The potent activity of sulfated polysaccharide, ascophyllan, isolated from Ascophyllum nodosum to induce nitric oxide and cytokine production from mouse macrophage RAW264. 7 cells: Comparison between ascophyllan and fucoidan

Resumo

O ascofilano isolado da alga marrom Ascophyllum nodosum é um polissacarídeo sulfatado contendo fucose, que possui composição monossacarídica característica semelhante, mas distinta, e estrutura química completa ao fucoidan. Neste estudo, examinamos os efeitos de ascofilano, fucoidano isolado de A. nodosum (A-fucoidan) e fucoidano de Sigma (S-fucoidan) como um fucoidano representativo derivado de outra fonte (Fucus vesiculosus) na linha celular de macrófagos de camundongo RAW264 .7. Não foram observados efeitos citotóxicos significativos de ascofilano e A-fucoidan em células RAW264.7 até 1000 μg/ml, enquanto o S-fucoidan mostrou efeito citotóxico de maneira dependente da concentração. O ascofilano induziu um nível extremamente mais alto de produção de óxido nítrico (NO) a partir de células RAW264.7 do que aqueles induzidos por fucoidanos na faixa de concentração testada (0–200 μg/ml).
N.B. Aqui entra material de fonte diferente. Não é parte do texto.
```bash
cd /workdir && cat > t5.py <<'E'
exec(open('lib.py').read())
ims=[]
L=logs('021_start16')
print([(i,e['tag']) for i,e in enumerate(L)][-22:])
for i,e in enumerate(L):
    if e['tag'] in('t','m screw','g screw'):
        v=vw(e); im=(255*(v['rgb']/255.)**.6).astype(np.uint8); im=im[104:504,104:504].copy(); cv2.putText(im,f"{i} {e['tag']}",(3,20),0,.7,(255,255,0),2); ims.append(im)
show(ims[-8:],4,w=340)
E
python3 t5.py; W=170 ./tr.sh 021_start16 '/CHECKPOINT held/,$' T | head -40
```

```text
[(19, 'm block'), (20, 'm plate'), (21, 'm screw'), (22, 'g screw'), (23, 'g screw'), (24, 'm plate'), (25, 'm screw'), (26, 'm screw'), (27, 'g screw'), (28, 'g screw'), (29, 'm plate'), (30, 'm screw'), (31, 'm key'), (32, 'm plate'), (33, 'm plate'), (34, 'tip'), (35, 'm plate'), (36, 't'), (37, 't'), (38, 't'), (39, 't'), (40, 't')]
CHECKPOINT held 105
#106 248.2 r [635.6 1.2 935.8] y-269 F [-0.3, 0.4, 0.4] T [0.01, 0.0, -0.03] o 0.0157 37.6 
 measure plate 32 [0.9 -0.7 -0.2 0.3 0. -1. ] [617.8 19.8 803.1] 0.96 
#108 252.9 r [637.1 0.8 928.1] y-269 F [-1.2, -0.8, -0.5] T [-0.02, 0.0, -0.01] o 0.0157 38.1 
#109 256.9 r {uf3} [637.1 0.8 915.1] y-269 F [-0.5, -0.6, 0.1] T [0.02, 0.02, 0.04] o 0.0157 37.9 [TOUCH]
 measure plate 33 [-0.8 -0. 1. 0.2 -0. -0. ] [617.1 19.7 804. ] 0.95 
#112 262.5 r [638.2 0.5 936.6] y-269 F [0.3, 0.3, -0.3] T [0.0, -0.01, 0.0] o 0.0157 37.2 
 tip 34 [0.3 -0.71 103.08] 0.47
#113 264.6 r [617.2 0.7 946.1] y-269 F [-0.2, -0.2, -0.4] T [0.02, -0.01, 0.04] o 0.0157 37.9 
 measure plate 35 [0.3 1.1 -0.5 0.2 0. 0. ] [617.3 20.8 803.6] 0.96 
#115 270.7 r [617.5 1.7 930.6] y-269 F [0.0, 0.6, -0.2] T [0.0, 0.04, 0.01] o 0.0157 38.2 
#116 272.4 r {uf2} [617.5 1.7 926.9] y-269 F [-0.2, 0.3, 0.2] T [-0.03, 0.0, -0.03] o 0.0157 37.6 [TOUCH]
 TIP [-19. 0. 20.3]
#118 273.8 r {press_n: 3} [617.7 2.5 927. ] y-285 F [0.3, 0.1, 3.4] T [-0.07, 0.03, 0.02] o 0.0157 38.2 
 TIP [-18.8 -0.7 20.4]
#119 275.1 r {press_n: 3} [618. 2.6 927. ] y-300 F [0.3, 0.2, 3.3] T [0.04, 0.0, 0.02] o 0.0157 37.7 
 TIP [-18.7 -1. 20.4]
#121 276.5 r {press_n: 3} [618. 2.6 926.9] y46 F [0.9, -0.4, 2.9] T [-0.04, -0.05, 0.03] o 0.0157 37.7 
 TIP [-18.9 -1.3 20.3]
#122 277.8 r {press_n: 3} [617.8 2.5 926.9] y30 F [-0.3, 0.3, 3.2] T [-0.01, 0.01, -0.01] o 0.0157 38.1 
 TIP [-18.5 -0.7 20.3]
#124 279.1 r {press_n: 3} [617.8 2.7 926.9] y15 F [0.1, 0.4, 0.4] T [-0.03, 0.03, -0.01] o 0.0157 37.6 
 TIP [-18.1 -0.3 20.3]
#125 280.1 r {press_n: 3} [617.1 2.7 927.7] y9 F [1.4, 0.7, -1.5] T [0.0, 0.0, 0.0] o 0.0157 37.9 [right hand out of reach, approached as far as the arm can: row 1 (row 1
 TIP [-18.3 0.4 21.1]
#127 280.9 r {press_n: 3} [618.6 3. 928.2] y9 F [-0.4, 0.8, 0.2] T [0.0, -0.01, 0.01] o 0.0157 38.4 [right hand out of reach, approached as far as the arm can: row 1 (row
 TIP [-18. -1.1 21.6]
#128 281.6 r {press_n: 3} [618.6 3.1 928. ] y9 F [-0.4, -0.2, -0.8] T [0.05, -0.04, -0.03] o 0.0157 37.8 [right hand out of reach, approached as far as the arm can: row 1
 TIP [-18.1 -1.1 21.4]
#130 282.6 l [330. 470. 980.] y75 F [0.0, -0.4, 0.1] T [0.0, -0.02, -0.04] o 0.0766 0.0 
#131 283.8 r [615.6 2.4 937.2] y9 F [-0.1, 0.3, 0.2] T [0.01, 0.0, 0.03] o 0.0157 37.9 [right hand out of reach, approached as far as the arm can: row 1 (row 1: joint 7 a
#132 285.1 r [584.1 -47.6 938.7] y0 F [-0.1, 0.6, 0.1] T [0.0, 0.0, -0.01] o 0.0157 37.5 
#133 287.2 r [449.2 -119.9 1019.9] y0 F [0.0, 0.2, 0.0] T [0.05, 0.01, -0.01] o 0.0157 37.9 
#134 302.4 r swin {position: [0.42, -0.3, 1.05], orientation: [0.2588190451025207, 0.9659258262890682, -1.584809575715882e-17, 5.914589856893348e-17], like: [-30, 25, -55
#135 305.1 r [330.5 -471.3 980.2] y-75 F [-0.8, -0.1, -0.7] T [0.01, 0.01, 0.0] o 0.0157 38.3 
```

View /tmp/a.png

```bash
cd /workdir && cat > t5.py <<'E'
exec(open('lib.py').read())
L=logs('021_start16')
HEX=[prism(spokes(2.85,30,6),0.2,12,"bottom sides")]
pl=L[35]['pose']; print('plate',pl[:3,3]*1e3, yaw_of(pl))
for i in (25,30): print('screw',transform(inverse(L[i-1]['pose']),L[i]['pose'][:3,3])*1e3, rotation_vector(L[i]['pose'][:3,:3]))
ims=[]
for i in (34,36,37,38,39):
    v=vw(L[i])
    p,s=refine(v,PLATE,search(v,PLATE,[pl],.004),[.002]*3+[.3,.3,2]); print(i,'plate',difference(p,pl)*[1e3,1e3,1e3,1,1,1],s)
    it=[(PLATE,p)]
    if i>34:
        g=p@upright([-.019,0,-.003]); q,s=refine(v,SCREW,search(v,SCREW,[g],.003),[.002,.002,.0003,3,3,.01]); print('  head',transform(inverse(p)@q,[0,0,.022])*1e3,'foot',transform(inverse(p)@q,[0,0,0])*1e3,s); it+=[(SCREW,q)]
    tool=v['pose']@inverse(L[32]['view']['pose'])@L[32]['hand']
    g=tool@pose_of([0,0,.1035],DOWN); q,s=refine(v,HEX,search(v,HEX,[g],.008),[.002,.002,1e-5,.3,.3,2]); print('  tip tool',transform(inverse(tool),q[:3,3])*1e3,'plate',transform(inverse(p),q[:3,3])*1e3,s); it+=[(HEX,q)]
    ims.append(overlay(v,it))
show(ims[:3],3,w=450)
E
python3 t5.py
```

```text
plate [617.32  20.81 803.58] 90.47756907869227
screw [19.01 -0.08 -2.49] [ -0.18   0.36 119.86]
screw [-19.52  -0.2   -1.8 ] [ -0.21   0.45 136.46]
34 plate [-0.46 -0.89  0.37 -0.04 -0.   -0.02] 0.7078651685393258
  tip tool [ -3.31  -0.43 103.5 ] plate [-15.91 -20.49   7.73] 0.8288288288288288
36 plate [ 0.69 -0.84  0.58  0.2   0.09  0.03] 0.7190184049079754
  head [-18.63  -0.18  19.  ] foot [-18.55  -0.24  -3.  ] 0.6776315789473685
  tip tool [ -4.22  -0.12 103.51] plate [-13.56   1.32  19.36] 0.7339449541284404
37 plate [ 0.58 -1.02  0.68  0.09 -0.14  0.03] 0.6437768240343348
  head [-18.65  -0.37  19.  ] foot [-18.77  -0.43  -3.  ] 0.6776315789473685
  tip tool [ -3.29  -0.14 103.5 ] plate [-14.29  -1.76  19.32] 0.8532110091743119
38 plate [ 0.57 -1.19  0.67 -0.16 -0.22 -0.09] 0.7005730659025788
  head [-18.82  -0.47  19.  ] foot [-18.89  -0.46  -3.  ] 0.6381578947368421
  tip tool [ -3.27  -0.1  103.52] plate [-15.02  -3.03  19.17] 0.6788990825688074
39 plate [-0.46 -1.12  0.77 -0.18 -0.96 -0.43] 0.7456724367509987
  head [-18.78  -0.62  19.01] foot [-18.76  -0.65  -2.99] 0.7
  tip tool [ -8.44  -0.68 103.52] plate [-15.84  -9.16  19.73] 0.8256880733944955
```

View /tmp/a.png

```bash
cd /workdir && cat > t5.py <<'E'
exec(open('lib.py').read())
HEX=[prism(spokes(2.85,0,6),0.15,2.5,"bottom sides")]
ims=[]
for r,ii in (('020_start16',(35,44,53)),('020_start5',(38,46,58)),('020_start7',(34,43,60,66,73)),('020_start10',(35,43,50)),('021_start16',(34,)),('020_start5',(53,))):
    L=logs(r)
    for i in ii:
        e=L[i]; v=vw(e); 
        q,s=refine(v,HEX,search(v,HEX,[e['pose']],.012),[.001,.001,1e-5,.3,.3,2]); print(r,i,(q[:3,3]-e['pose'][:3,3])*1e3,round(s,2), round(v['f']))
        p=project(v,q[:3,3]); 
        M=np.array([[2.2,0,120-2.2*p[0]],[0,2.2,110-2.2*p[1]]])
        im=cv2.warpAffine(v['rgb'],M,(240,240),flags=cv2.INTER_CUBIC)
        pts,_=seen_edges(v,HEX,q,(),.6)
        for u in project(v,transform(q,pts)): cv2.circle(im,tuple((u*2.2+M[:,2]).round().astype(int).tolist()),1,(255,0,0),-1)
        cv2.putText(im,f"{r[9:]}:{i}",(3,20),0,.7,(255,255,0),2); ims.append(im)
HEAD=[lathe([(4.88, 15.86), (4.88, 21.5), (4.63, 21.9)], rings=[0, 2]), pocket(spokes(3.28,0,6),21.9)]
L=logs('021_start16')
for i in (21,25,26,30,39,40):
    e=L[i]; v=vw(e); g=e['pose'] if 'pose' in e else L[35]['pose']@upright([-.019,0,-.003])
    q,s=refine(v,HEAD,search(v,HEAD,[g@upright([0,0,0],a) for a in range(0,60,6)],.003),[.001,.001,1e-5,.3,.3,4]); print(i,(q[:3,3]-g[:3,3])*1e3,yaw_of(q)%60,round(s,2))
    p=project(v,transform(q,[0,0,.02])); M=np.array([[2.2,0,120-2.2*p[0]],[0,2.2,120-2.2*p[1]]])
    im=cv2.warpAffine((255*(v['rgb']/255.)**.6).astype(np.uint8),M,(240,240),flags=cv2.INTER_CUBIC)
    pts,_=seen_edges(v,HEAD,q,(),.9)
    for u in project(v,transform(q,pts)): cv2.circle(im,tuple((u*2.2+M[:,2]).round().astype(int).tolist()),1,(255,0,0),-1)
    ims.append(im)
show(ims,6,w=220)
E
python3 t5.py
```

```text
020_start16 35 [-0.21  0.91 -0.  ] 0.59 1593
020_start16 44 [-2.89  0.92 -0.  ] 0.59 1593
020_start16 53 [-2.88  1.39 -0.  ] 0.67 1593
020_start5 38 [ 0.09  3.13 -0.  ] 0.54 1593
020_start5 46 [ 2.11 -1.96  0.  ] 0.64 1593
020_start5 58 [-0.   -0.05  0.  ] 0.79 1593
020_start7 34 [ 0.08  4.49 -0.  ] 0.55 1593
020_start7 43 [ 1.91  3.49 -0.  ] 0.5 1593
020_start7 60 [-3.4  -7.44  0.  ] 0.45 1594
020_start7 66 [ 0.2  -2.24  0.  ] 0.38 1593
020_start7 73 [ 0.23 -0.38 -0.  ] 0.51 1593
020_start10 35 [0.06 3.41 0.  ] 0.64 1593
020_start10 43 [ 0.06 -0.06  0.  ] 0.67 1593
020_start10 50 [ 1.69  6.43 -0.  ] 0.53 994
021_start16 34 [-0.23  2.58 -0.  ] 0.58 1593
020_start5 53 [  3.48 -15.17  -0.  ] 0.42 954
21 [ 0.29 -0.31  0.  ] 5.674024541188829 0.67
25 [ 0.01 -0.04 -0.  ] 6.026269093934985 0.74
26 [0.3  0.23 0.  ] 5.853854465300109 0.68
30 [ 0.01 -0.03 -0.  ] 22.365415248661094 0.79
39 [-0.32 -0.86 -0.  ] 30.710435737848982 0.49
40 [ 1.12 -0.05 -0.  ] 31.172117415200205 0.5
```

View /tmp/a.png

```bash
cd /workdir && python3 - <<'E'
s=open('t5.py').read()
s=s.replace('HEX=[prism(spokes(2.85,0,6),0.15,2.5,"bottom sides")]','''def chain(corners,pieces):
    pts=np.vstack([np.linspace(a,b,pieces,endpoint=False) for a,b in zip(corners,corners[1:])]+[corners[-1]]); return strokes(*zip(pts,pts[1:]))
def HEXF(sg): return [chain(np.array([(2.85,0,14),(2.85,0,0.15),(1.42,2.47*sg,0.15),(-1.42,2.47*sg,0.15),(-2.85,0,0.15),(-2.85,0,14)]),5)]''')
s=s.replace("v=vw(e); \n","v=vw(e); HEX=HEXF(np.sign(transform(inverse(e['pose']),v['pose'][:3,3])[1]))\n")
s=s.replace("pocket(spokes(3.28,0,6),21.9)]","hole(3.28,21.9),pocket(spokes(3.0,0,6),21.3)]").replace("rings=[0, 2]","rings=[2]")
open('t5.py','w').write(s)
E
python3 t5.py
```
A reação em cadeia da polimerase com transcrição reversa (RT-PCR) e a análise de western blot revelaram que o nível de expressão da NO sintase induzível (iNOS) em células RAW264.7 tratadas com ascofilano foi muito maior do que os níveis detectados nas células tratadas com fucoidanos. Além disso, as atividades do ascofilano para induzir a secreção do fator de necrose tumoral-α (TNF-α) e do fator estimulante de colônias de granulócitos (G-CSF) das células RAW264.7 também foram maiores do que aquelas induzidas pelos fucoidanos, especialmente na faixa de concentração mais baixa (3,1–50 μg/ml). As atividades do ascofilano para induzir a produção de NO e citocinas em macrófagos peritoneais de camundongos também foram mais fortes do que as dos fucoidanos. O ensaio de mudança de mobilidade eletroforética (EMSA) usando o fator nuclear kappa B (NF-κB) marcado com corante infravermelho e as sequências de consenso AP-1 sugeriram que o ascofilano pode ativar fortemente esses fatores de transcrição. Aumento acentuado na translocação nuclear de p65, e a fosforilação e degradação de IκB-α também foram observados em células RAW264.7 tratadas com ascofilano. A análise usando inibidores da proteína quinase ativada por mitógeno (MAP) e a análise de western blot sugeriram que a quinase N-terminal c-Jun (JNK) e a MAP quinase p38 estão envolvidas principalmente na produção de NO induzida por ascofilano.

Abstract

Ascophyllan isolated from the brown alga Ascophyllum nodosum is a fucose-containing sulfated polysaccharide, which has similar but distinct characteristic monosaccharide composition and entire chemical structure to fucoidan. In this study, we examined the effects of ascophyllan, fucoidan isolated from A. nodosum (A-fucoidan), and fucoidan from Sigma (S-fucoidan) as a representative fucoidan derived from other source (Fucus vesiculosus) on mouse macrophage cell line RAW264.7 cells. No significant cytotoxic effects of ascophyllan and A-fucoidan on RAW264.7 cells were observed up to 1000 μg/ml, while S-fucoidan showed cytotoxic effect in a concentration-dependent manner. Ascophyllan induced extremely higher level of nitric oxide (NO) production from RAW264.7 cells than those induced by fucoidans over the concentration range tested (0–200 μg/ml). Reverse transcription polymerase chain reaction (RT-PCR) and western blot analysis revealed that expression level of inducible NO synthase (iNOS) in ascophyllan-treated RAW264.7 cells was much higher than the levels detected in the cells treated with fucoidans. Furthermore, the activities of ascophyllan to induce the secretion of tumor necrosis factor-α (TNF-α) and granulocyte colony-stimulating factor (G-CSF) from RAW264.7 cells were also greater than those induced by fucoidans especially at lower concentration range (3.1–50 μg/ml). The activities of ascophyllan to induce NO and cytokine production in mouse peritoneal macrophages were also stronger than those of fucoidans. Electrophoretic mobility shift assay (EMSA) using infrared dye labeled nuclear factor-kappa B (NF-κB) and AP-1 consensus sequences suggested that ascophyllan can strongly activate these transcription factors. Marked increase in the nuclear translocation of p65, and the phosphorylation and degradation of IκB-α were also observed in ascophyllan-treated RAW264.7 cells. Analysis using mitogen-activated protein (MAP) kinase inhibitors and western blot analysis suggested that c-Jun N-terminal kinase (JNK) and p38 MAP kinase are mainly involved in ascophyllan-induced NO production.